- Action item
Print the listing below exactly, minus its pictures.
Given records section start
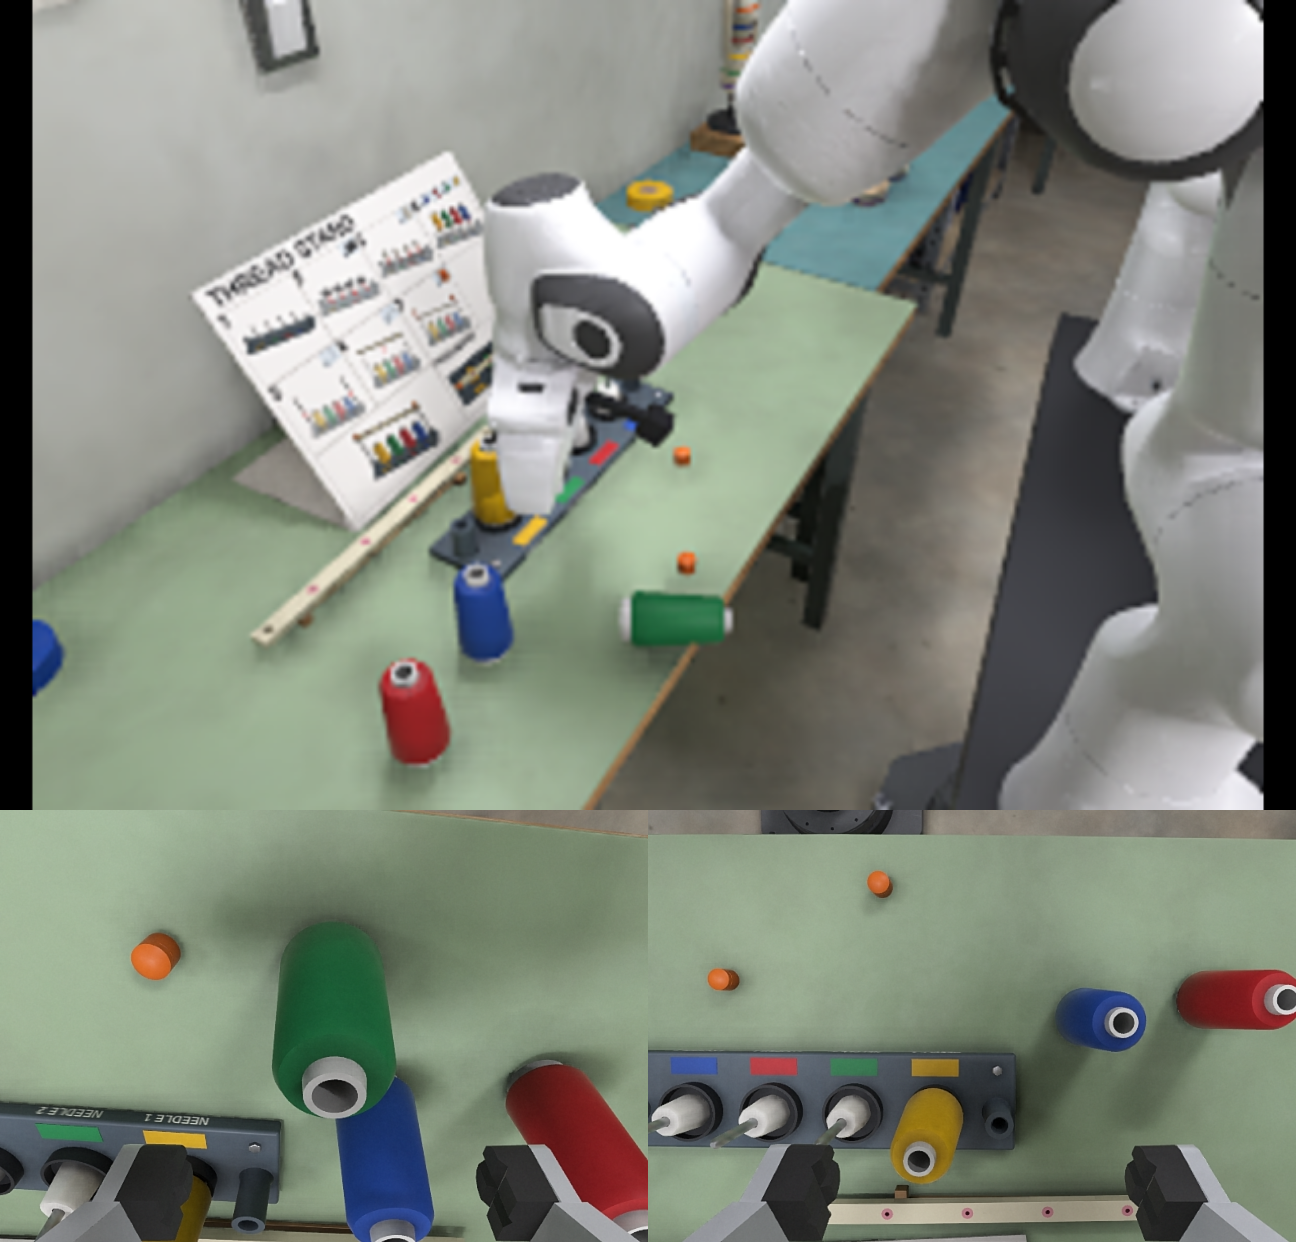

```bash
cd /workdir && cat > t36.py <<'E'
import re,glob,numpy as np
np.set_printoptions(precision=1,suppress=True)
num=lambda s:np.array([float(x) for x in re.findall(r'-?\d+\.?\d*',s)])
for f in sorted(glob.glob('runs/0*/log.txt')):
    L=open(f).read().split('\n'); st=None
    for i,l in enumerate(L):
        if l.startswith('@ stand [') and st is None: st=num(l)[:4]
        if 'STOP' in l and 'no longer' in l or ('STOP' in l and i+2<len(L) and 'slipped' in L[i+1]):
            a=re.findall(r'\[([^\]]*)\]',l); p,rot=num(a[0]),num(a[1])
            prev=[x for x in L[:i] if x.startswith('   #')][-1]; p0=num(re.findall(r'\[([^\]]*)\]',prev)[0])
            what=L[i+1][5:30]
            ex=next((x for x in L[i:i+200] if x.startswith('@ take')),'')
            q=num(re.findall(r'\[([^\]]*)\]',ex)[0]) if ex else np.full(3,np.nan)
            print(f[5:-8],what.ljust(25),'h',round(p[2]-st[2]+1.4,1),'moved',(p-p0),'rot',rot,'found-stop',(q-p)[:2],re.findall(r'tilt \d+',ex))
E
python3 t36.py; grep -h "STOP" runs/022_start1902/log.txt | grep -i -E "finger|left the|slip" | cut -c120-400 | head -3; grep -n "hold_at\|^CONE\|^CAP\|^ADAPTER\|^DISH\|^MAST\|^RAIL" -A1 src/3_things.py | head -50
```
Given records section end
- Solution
```bash
cd /workdir && cat > t36.py <<'E'
import re,glob,numpy as np
np.set_printoptions(precision=1,suppress=True)
num=lambda s:np.array([float(x) for x in re.findall(r'-?\d+\.?\d*',s)])
for f in sorted(glob.glob('runs/0*/log.txt')):
    L=open(f).read().split('\n'); st=None
    for i,l in enumerate(L):
        if l.startswith('@ stand [') and st is None: st=num(l)[:4]
        if 'STOP' in l and 'no longer' in l or ('STOP' in l and i+2<len(L) and 'slipped' in L[i+1]):
            a=re.findall(r'\[([^\]]*)\]',l); p,rot=num(a[0]),num(a[1])
            prev=[x for x in L[:i] if x.startswith('   #')][-1]; p0=num(re.findall(r'\[([^\]]*)\]',prev)[0])
            what=L[i+1][5:30]
            ex=next((x for x in L[i:i+200] if x.startswith('@ take')),'')
            q=num(re.findall(r'\[([^\]]*)\]',ex)[0]) if ex else np.full(3,np.nan)
            print(f[5:-8],what.ljust(25),'h',round(p[2]-st[2]+1.4,1),'moved',(p-p0),'rot',rot,'found-stop',(q-p)[:2],re.findall(r'tilt \d+',ex))
E
python3 t36.py; grep -h "STOP" runs/022_start1902/log.txt | grep -i -E "finger|left the|slip" | cut -c120-400 | head -3; grep -n "hold_at\|^CONE\|^CAP\|^ADAPTER\|^DISH\|^MAST\|^RAIL" -A1 src/3_things.py | head -50
```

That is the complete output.